Una tarde, Camila llegó llorando. Había escuchado a unas compañeras decir que sus papás se iban a separar.
—¿Es cierto lo que dicen? ¿Te vas a separar de mi papá? —me preguntó con los ojos llenos de miedo.
La abracé fuerte.
—No sé qué va a pasar, hija. Pero pase lo que pase, siempre vamos a estar juntas.
Esa noche Andrés y yo hablamos por última vez como pareja. Discutimos sobre dinero, sobre quién se quedaría con la casa, sobre los fines de semana con Camila. Él estaba decidido; yo solo quería entender en qué momento dejamos de ser nosotros.
—¿Hay otra mujer? —le pregunté al fin.
Andrés bajó la mirada.
—No es eso… Es todo. Me siento vacío. Perdido. No sé quién soy contigo.
Me dolió más su tristeza que su traición. Porque yo también me sentía perdida desde hacía mucho tiempo.
El proceso del divorcio fue lento y doloroso. Tuvimos que ir al juzgado de lo familiar en el centro; las filas eternas, los papeles que nunca estaban completos, los abogados que hablaban como si uno fuera invisible. Mi mamá me acompañaba siempre que podía; me llevaba tamales y café para aguantar las horas de espera.
En el barrio empezaron los rumores. Que si Andrés tenía otra familia en Neza, que si yo lo había corrido por celosa. Las vecinas cuchicheaban cuando salía a tender la ropa. Aprendí a ignorarlas; tenía cosas más importantes en qué pensar.
Camila empezó a sacar malas calificaciones. Una tarde la encontré llorando en el baño.
—No quiero que se separen —me dijo entre sollozos—. ¿Por qué no pueden intentarlo otra vez?
No supe qué responderle. ¿Cómo explicarle a una niña que a veces el amor no basta?
Un domingo fui a ver a mi mamá al mercado donde vende flores desde hace treinta años. Me senté junto a ella entre los ramos de cempasúchil y las cubetas llenas de agua fría.
—¿Tú alguna vez pensaste en dejar a mi papá? —le pregunté.
Ella suspiró y me miró con esos ojos cansados pero llenos de vida.
—Muchas veces, hija. Pero cada quien sabe hasta dónde aguanta. Lo importante es no perderse una misma por nadie.
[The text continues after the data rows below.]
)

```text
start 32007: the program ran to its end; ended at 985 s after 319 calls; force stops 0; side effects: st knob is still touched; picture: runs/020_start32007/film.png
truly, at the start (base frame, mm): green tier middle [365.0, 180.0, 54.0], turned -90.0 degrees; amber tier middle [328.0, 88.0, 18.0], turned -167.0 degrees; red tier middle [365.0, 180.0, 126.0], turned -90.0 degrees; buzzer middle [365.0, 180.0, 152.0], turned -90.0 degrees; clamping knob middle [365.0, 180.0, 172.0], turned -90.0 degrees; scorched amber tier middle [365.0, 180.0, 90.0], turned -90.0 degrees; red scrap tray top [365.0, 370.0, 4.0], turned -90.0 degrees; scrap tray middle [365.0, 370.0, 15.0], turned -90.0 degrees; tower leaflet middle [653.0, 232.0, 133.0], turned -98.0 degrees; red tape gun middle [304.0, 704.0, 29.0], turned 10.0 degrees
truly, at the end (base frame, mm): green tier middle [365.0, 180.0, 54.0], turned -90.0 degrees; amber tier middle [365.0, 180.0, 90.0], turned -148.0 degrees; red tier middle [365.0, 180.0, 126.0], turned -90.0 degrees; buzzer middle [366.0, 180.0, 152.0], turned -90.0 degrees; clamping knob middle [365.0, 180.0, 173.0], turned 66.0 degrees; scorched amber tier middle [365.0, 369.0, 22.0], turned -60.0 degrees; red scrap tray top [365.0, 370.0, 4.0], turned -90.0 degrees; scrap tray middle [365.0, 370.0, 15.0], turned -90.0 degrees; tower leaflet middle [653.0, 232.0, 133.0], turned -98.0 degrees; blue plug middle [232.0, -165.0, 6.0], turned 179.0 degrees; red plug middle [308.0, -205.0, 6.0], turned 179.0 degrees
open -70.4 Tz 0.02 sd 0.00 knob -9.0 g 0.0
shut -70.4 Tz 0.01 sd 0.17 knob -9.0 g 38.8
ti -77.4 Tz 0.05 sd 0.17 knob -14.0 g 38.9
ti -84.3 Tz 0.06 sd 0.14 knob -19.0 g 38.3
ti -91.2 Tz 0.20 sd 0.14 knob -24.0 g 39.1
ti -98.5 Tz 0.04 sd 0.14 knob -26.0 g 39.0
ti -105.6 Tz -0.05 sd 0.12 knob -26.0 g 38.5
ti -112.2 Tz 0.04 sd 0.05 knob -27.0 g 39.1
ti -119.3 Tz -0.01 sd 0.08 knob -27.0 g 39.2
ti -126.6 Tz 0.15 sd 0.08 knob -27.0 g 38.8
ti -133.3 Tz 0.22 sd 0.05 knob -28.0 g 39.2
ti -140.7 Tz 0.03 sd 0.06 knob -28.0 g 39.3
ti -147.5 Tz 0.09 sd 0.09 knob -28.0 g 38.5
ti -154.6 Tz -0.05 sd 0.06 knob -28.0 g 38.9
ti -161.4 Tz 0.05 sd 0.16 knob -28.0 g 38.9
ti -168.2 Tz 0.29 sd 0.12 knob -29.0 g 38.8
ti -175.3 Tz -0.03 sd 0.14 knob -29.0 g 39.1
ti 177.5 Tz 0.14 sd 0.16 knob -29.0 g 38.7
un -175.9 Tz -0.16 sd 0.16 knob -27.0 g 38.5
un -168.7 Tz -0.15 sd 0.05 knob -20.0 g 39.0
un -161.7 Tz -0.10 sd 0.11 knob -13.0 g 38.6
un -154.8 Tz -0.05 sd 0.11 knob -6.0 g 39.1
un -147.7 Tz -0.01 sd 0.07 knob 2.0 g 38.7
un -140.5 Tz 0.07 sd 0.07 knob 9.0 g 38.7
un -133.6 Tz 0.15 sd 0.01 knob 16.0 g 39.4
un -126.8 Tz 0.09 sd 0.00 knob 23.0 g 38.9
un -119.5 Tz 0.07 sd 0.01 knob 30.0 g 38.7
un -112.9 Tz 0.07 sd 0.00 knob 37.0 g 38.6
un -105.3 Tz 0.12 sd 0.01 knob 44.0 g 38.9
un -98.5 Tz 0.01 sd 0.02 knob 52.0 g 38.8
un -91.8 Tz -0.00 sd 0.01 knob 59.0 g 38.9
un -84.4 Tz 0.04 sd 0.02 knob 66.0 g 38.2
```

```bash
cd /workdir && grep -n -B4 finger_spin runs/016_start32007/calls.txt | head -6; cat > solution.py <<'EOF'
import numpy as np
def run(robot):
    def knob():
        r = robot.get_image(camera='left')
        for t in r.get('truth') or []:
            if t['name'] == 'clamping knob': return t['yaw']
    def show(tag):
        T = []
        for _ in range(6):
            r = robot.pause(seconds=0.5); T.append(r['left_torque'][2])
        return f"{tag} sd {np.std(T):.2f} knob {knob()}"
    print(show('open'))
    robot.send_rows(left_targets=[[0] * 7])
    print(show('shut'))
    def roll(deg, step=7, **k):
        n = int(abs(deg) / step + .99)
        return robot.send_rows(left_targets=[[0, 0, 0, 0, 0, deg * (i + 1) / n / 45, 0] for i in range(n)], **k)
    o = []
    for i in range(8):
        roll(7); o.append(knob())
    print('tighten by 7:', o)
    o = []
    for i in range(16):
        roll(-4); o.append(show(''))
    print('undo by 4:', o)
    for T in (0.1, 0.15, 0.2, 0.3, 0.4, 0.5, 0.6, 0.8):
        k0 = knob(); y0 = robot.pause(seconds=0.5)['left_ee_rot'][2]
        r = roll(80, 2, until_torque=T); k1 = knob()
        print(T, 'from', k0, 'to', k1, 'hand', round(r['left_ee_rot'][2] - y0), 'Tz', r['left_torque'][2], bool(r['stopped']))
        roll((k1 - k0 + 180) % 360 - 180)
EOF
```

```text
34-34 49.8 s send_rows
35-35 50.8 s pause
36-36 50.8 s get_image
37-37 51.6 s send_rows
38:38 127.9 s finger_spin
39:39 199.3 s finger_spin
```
Sus palabras me dieron fuerza. Decidí buscar trabajo extra para poder pagar la casa sola. Empecé a vender postres en la escuela de Camila y a limpiar casas los fines de semana. Había días en que sentía que no podía más; pero cada vez que veía a mi hija dormir tranquila, recordaba por qué seguía luchando.
El día que firmamos el divorcio llovía fuerte. Andrés y yo salimos del juzgado sin mirarnos. Me subí al microbús rumbo a casa y sentí una mezcla extraña de alivio y tristeza.
Esa noche Camila se acercó mientras yo lavaba los trastes.
—¿Ahora qué va a pasar con nosotras? —me preguntó bajito.
La abracé y le respondí:
—Vamos a estar bien, hija. Vamos a salir adelante juntas.
Hoy han pasado dos años desde ese día. Andrés ve a Camila cada quince días; ya casi no hablamos, pero hemos aprendido a convivir por ella. Yo sigo trabajando duro; logré terminar la prepa abierta y ahora sueño con poner mi propio negocio de pasteles.
A veces me pregunto si hice lo correcto; si debí luchar más por mi matrimonio o si fue mejor dejarlo ir antes de perderme a mí misma por completo.
¿Ustedes qué harían? ¿Hasta dónde vale la pena luchar por una relación antes de elegir tu propia paz?